GAO Clarifies Timing for Corrective Action Protest

Although it is usually good news for a protester when an agency takes corrective action, the corrective action sometimes fails to adequately address the protest grounds.  When this occurs, a protester may wish to file a new protest challenging the agency’s corrective action.  The question of when to file a corrective action challenge is often tricky, however — and a misstep can result in dismissal.  GAO recently clarified that timing in Computer World Services Corporation.

In that case, the protester (“CWS”) had successfully protested the award of a task order under an RFQ issued by the Coast Guard.  GAO found, among other things, that the Coast Guard had failed to properly conduct a price realism analysis.

On March 17, 2020, following CWS’s successful protest, the Coast Guard sent an email to the offerors that outlined its intended corrective action.  The email stated that the agency would no longer be considering price realism as part of the price evaluation.  The email also stated that “[a]n amendment will not be issued reflecting this change; this email serves as the official notification” (emphasis in original).

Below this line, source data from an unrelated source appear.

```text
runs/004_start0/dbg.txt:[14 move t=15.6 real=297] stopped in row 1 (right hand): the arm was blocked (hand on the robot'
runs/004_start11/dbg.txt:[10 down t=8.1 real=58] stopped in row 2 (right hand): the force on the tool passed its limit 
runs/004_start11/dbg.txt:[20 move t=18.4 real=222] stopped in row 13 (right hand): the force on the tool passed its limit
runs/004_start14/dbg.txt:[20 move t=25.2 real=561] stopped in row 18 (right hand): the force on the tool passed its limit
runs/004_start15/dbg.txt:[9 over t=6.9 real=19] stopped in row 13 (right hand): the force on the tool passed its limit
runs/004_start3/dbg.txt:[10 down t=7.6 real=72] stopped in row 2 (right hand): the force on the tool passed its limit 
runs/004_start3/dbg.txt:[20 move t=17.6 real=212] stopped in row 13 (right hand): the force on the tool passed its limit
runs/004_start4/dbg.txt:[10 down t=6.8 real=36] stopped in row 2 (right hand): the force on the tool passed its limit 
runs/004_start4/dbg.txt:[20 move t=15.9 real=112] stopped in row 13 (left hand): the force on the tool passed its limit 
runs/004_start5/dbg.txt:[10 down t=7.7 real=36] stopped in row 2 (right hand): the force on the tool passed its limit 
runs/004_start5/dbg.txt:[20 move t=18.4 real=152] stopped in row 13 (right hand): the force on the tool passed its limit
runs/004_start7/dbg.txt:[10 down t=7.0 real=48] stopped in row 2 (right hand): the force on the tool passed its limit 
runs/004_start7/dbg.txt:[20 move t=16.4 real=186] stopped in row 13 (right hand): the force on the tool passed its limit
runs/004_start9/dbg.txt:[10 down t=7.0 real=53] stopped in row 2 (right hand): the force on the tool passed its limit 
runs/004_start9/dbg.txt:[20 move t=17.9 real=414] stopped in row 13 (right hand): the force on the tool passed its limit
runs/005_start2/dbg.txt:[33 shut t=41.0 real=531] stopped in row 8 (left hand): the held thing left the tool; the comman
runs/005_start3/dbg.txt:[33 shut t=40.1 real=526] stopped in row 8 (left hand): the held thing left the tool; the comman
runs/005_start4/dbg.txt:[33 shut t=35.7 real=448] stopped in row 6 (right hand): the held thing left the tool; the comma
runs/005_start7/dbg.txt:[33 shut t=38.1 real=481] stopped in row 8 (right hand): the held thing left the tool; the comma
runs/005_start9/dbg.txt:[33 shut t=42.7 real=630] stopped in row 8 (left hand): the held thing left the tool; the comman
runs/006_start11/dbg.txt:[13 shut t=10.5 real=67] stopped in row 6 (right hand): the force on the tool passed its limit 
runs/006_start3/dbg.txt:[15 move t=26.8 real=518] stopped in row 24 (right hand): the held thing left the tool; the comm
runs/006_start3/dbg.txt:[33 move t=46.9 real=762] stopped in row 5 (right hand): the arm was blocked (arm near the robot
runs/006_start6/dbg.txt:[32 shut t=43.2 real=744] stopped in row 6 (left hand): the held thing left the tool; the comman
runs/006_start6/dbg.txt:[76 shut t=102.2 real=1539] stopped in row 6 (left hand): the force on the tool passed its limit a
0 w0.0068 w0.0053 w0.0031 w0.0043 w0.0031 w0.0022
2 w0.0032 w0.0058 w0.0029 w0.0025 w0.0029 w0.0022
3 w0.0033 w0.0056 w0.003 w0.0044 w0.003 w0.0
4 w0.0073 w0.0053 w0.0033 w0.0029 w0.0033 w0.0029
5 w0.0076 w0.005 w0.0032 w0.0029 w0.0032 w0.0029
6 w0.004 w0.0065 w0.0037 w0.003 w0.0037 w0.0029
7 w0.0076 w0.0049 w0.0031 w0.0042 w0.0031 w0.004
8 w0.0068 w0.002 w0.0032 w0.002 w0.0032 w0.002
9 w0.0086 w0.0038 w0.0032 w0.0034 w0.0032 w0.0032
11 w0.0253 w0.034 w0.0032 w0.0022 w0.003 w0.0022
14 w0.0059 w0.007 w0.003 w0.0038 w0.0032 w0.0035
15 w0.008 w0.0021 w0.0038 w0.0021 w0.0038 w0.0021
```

The offerors were not permitted to submit revised proposals, and instead were required to either “revalidate” their earlier price quotes or withdraw their proposals.  Offerors had to respond (i.e., either revalidate or withdraw) by noon on March 19 — two days after the Coast Guard’s email.

CWS filed a protest challenging the agency’s corrective action on March 27 — ten days after the Coast Guard’s email.[1]  The intervenor requested that the protest be dismissed as untimely.  According to the intervenor, CWS was obligated to file its protest by noon on March 19 — the deadline to revalidate or withdraw proposals.

GAO found CWS’s protest to be timely.  GAO relied on 4 C.F.R. § 21.2(a)(1), which states, in pertinent part:

  • “In procurements where proposals are requested, alleged improprieties which do not exist in the initial solicitation but which are subsequently incorporated into the solicitation must be protested not later than the next closing time for receipt of proposals following the incorporation.”
  • “If no closing time has been established, or if no further submissions are anticipated, any alleged solicitation improprieties must be protested within 10 days of when the alleged impropriety was known or should have been known.”

Because the agency had neither amended the solicitation nor established a “closing time for receipt of proposals” (i.e., under the first bullet), CWS timely filed its protest “within 10 days of when the alleged impropriety was known or should have been known” (i.e., under the second bullet).  The intervenor argued that the deadline to revalidate or withdraw proposals was the equivalent of a “closing time for receipt of proposals,” but GAO disagreed, explaining that there had been no opportunity for “further submissions.”

Questions of protest timing are often tricky — and they are particularly tricky in challenges to an agency’s corrective action.  This clarification will be useful in future protests.

 

 

[1]           CWS argued that the agency needed to issue a solicitation amendment and give offerors an opportunity to submit revised proposals if it wished to remove the price realism evaluation.  GAO agreed.